I’ve had a number of friends say they miss me on social media. But, when I ask if they’ve read my blog, my novel or my book,of short stories, the answer is often “it’s on my list.” I can’t help but think of the essay Literature and Life by Mario Vargas Llosa.
It happens quite often, in book fairs or bookshops, that a man will come up to me with a book of mine in his hand and ask me for an autograph, saying, ‘It’s for my wife or my young daughter, or my sister, or my mother; she or they are great readers and they love literature.’ And I immediately ask: ‘And what about you, don’t you like to read?’ The answer is almost inevitably: ‘Yes, of course I like reading, but I’m very busy, you know.’ Yes, I do know, because I’ve heard this dozens of times: that man, and thousands like him, have so many important things to do, so many obligations and responsibilities in their lives that they cannot waste their precious time spending hours on end absorbed in a novel, a book of poetry or a literary essay. According to this widespread conception, literature is a dispensable activity, a pastime, no doubt lofty and useful for the cultivation of feelings and manners, an adornment for people that have plenty of time for recreation and that has to be fitted in between sports, cinema, and games of bridge or chess. But it is something that can be sacrificed without a second thought when it comes to prioritising what is really important in life. (Touchstones: Essays on Literature, Art, and Politics, Mario Vargas Llosa)
Social media rewards presence, not depth: frequency over reflection, reaction over revision. Yes, I have a blog. Yes, social media is an effective way to promote it, gather eyes, encourage feel good likes. My blog is not meant to be a stream of fragments but a shaped act. Of course I hope for readers but not an audience to be managed with a scrolling feed that tricks you to stay on it.
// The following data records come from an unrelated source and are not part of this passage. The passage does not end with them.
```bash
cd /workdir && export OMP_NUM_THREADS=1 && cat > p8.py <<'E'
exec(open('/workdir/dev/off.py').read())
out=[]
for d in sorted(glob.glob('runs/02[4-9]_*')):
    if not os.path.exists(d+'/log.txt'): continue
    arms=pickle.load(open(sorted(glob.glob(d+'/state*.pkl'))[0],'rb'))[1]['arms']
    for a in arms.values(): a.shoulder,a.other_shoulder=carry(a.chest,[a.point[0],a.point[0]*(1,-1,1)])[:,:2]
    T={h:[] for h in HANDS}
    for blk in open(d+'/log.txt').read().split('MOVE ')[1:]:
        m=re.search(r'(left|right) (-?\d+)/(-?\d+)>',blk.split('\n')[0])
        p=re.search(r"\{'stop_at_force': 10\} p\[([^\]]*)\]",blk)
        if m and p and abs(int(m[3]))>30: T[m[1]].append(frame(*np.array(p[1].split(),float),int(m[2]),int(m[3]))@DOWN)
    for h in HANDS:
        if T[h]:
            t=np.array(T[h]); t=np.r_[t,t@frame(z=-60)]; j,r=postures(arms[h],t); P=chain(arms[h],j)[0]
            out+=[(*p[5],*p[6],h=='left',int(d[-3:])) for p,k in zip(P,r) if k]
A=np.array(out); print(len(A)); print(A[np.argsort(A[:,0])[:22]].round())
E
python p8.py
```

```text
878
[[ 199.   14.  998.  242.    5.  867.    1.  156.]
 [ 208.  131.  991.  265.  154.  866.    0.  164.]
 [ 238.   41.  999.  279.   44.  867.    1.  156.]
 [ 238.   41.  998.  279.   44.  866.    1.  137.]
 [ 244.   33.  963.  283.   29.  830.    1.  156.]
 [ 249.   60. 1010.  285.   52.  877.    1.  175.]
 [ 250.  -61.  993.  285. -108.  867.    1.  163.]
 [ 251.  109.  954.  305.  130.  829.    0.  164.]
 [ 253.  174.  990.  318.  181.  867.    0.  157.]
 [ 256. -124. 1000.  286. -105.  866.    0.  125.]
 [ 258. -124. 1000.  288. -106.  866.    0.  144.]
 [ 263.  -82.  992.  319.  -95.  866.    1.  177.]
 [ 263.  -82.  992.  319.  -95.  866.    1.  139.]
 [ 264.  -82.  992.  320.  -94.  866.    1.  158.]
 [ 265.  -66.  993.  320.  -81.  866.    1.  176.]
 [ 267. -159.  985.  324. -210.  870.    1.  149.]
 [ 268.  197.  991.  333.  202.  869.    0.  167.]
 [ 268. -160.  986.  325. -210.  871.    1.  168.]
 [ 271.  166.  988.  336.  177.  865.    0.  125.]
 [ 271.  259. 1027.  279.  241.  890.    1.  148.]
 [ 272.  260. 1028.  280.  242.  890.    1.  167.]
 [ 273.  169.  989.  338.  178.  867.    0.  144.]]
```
It’s pretty well known that social media divides us into camps, drives polarization, and encourages cults and conspiracy theories. That’s not what my blog is about.
Blogs preserve continuity. Posts can be returned to, argued with, contradicted even by my future self. Social platforms flatten time; yesterday’s thought is dead by morning.
Social media is not neutral infrastructure; it is an extraction machine. It monetizes outrage, envy, and tribal identity. Even when used “well,” it trains users to anticipate applause or punishment. Cancelling social media is a refusal to let algorithms co-author your thoughts. Social media has rewired our childhoods, rewired our brains, and rewired our democracy. It’s trapped us inside a hamster wheel of weird videos and dopamine bursts where truth and concentration is sacrificed for diversion and distraction.
Several contemporary well known authors have made the choice to limit their social media presence. Thomas Pynchon’s work is about systems of control, surveillance, and noise. Social media would be an extension of the very forces he critiques. Marilynne Robinson has been openly critical of the shallowness and speed that social media embodies. Kasuo Ishiguro has spoken about protecting the mental space needed for serious imaginative work. Don DeLillo’s novels like White Noise, Cosmopolis, and Zero K dissect media saturation. Jonathan Franzen has said that social media damages reading, thinking, and moral seriousness. J.M. Coetzee, Anne Dillard, Zadie Smith, and Dave Eggers are other contemporary authors who criticize and avoid social media.
Psychologist Jonathan Haidt has pointed out the mental health dangers of social media in The Anxious Generation and in a new book for young readers The Amazing Generation.
Don’t get me wrong. I’m not a luddite. I think modern technology properly used has the potential to provide us with amazing benefits. But, serious writing requires stretches of silence, time for unfinished ideas to marinate. Social media collapses that incubation period. It doesn’t allow for time to think historically, philosophically, or narratively.
My blog is meant to function more like a personal archive than a stage. It allows for long arcs of thought, recurring themes, contradictions without public pile-ons, and readers who arrive by choice, not accident. It allows for ideas to actually develop.
Social media provides a broad signal. Withdrawal means some potential readers may be lost. The trade-off is clarity: fewer readers who read carefully rather than more readers who skim and vanish, writing that is cumulative and reflective rather than viral. For someone who cares more about meaning than momentum, who prefers to be read slowly rather than shared quickly, who values intellectual sovereignty over reach, the trade-off is worthwhile. Or so I think.
Will future literature require a refusal to engage with social media or will the two merge into something new and interesting? That remains to be seen. For me, for now, I’m enjoying a respite from the frantic, ubiquitous, mesmerizing hyperspace of social media platforms.
Your post is compelling, I’m tempted to break up with IG but it’s the only way I can keep up with my kids living in Japan… At the least you’ve incited me to pick up a book on this rainy day, thank you!
Thanks for commenting. I agree, I had a hard time too. You can have both and it sounds like you are. Happy Holidays.